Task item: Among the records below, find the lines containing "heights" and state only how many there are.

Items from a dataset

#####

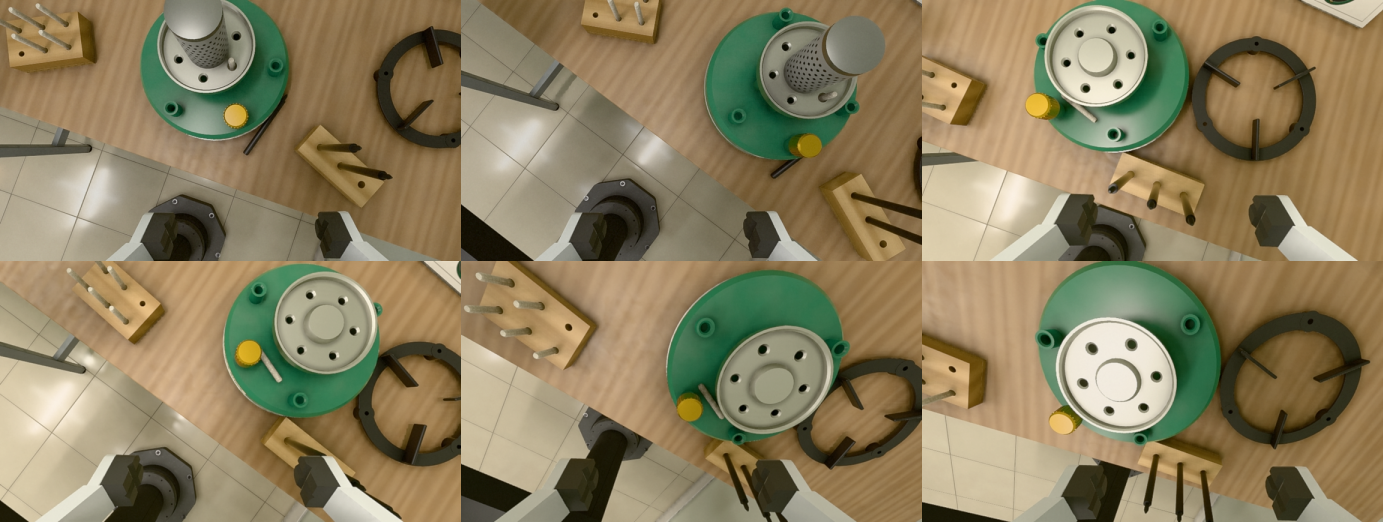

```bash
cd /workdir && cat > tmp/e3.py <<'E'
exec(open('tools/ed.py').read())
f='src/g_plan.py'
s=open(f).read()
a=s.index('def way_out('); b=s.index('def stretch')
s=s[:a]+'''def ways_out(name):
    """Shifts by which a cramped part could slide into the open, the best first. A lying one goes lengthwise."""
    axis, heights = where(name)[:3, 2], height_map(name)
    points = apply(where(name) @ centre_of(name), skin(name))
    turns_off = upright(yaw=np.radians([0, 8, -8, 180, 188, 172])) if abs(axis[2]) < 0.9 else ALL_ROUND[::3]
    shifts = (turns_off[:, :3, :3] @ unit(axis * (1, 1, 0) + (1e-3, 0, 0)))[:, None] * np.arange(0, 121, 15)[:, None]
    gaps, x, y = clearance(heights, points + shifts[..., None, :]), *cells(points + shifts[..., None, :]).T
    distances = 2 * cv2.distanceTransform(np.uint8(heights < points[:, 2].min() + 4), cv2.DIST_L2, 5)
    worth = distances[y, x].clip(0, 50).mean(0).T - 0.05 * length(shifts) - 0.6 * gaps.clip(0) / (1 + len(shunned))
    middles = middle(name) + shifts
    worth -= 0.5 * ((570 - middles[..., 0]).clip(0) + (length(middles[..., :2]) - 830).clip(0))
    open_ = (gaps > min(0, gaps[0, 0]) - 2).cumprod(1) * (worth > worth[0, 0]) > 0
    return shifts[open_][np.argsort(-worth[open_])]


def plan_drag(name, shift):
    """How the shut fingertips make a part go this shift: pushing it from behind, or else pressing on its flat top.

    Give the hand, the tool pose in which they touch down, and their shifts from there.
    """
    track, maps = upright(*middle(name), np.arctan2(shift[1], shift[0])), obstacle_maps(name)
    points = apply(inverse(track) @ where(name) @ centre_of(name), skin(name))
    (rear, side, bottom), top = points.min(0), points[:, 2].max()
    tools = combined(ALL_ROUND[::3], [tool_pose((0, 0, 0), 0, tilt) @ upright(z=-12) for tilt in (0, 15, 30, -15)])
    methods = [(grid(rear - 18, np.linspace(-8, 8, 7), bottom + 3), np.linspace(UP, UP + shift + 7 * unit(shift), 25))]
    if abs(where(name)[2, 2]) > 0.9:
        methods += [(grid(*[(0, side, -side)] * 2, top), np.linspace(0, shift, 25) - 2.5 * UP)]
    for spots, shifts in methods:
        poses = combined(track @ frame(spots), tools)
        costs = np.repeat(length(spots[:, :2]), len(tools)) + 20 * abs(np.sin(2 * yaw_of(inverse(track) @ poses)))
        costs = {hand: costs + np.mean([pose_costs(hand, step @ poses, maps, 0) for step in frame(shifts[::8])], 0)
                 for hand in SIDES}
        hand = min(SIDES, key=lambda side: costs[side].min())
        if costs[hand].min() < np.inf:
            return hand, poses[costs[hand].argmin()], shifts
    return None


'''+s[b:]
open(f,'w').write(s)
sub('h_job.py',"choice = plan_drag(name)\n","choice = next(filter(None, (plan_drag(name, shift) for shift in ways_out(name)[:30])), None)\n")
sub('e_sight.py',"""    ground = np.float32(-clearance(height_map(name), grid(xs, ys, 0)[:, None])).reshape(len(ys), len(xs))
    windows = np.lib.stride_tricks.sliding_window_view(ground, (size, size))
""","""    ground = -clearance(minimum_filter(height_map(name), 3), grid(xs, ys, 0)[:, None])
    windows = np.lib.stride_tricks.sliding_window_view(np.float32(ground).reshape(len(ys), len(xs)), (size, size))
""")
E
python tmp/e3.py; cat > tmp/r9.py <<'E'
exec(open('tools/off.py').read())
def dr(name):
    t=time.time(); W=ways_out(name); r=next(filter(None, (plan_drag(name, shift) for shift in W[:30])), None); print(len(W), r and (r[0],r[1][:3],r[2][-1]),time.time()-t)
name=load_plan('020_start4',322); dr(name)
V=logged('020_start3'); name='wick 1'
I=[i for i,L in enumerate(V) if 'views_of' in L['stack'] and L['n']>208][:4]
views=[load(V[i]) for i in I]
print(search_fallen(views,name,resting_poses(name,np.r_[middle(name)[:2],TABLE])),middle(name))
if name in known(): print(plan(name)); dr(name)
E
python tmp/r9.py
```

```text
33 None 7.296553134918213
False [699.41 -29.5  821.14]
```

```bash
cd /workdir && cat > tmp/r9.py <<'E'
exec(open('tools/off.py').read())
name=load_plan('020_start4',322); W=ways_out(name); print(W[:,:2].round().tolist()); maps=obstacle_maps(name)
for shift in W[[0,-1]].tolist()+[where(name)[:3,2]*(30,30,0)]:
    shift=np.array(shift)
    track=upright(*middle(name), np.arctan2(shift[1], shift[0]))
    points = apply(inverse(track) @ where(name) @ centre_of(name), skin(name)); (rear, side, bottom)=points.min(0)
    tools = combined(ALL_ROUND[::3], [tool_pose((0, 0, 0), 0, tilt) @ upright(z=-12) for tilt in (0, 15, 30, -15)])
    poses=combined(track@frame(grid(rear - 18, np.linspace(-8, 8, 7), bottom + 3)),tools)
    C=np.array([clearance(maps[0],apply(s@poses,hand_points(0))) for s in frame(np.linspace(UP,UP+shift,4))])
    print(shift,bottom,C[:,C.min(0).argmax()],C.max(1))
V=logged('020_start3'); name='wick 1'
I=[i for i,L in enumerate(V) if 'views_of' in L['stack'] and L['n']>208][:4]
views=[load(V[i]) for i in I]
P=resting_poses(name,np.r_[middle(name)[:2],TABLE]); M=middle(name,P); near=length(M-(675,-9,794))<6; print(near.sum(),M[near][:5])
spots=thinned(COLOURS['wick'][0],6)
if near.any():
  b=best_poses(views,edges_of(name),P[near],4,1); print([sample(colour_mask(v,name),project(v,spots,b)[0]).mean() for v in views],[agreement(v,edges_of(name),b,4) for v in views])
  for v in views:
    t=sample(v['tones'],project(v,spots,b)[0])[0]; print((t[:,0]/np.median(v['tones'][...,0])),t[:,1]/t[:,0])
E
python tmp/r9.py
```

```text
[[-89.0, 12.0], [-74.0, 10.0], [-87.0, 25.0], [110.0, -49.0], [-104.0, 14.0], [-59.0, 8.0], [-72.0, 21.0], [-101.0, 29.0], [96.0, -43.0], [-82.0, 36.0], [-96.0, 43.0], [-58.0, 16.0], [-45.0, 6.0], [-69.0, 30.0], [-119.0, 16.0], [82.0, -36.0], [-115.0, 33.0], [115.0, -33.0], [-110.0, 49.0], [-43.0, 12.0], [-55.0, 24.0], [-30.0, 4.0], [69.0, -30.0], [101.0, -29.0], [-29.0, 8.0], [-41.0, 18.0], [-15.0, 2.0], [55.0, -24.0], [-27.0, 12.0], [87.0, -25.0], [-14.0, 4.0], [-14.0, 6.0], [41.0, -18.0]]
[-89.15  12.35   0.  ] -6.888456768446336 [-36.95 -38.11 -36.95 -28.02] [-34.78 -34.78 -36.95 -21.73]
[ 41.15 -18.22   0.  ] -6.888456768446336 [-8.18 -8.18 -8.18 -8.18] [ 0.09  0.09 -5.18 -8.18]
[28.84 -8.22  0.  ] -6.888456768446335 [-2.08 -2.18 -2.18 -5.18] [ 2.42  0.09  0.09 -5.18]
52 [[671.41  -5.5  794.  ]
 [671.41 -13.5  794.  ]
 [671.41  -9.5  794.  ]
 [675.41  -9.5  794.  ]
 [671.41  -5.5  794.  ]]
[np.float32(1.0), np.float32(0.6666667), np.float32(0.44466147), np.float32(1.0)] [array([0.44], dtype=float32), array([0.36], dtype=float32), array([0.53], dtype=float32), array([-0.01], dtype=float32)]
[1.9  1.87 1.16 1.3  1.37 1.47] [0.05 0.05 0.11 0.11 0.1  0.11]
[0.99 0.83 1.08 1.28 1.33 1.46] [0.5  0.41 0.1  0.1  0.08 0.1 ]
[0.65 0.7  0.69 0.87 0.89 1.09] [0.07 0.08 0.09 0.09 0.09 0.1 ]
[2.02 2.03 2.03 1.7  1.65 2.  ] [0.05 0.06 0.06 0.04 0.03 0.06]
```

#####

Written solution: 3